The Party had Santa Claus ('Father Frost' in Russian), his granddaughter Snow Girl, the children danced around the richly decorated Christmas tree. In fact, everything was so bright and diverse that the children wanted to wear mittens of distinct colors. The children decided to swap the mittens so that each of them got one left and one right mitten in the end, and these two mittens were of distinct colors. All mittens are of the same size and fit all the children.

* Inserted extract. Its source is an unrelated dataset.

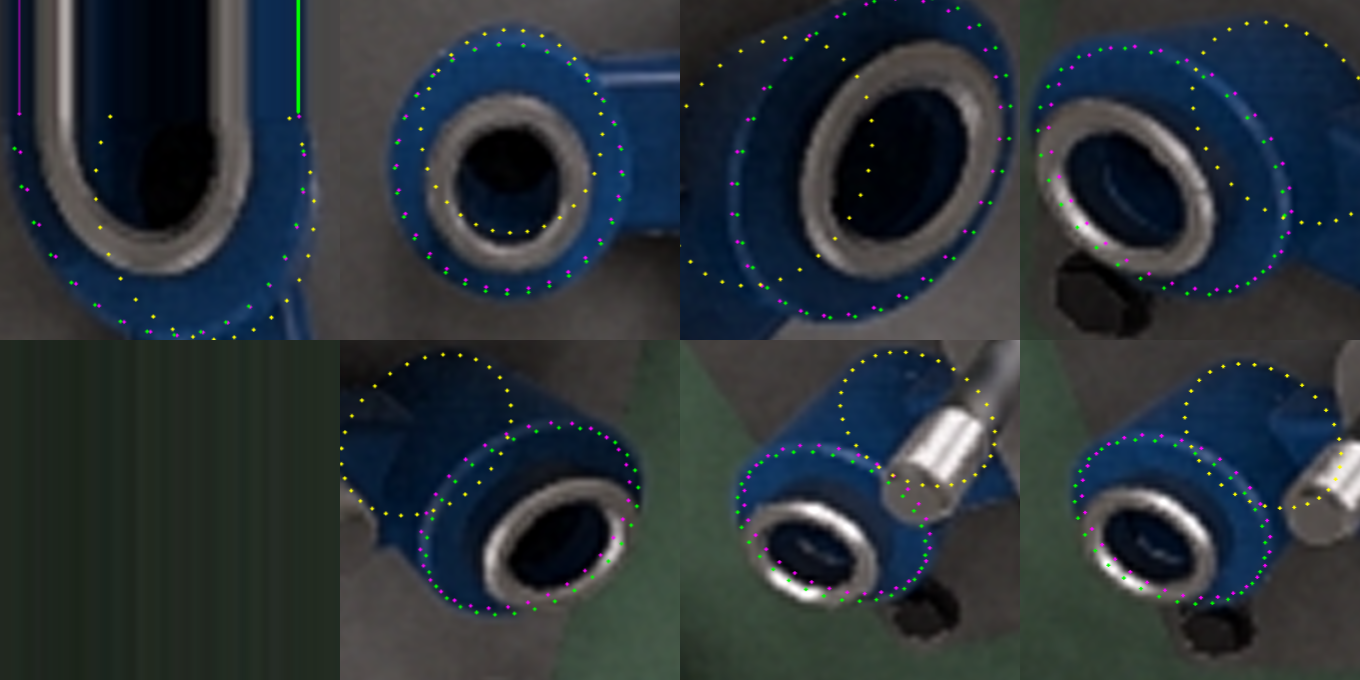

The children started exchanging the mittens haphazardly, but they couldn't reach the situation when each child has a pair of mittens of distinct colors. Vasily Petrov, the dad of one of the children, noted that in the general case the children's idea may turn out impossible. Besides, he is a mathematician and he came up with such scheme of distributing mittens that the number of children that have distinct-colored mittens was maximum. You task is to repeat his discovery. Note that the left and right mittens are different: each child must end up with one left and one right mitten.

Input

The first line contains two integers n and m — the number of the children and the number of possible mitten colors (1 ≤ n ≤ 5000, 1 ≤ m ≤ 100). The second line contains n integers c1, c2, ... cn, where ci is the color of the mittens of the i-th child (1 ≤ ci ≤ m).

Output

In the first line, print the maximum number of children who can end up with a distinct-colored pair of mittens. In the next n lines print the way the mittens can be distributed in this case. On the i-th of these lines print two space-separated integers: the color of the left and the color of the right mitten the i-th child will get. If there are multiple solutions, you can print any of them.

Examples

Input

6 3
1 3 2 2 1 1


Output

6
2 1
1 2
2 1
1 3
1 2
3 1


Input

4 2
1 2 1 1


Output

2
1 2
1 1
2 1
1 1

Here is a reference code to solve this task. You can use this to help you genereate cases or validate the solution.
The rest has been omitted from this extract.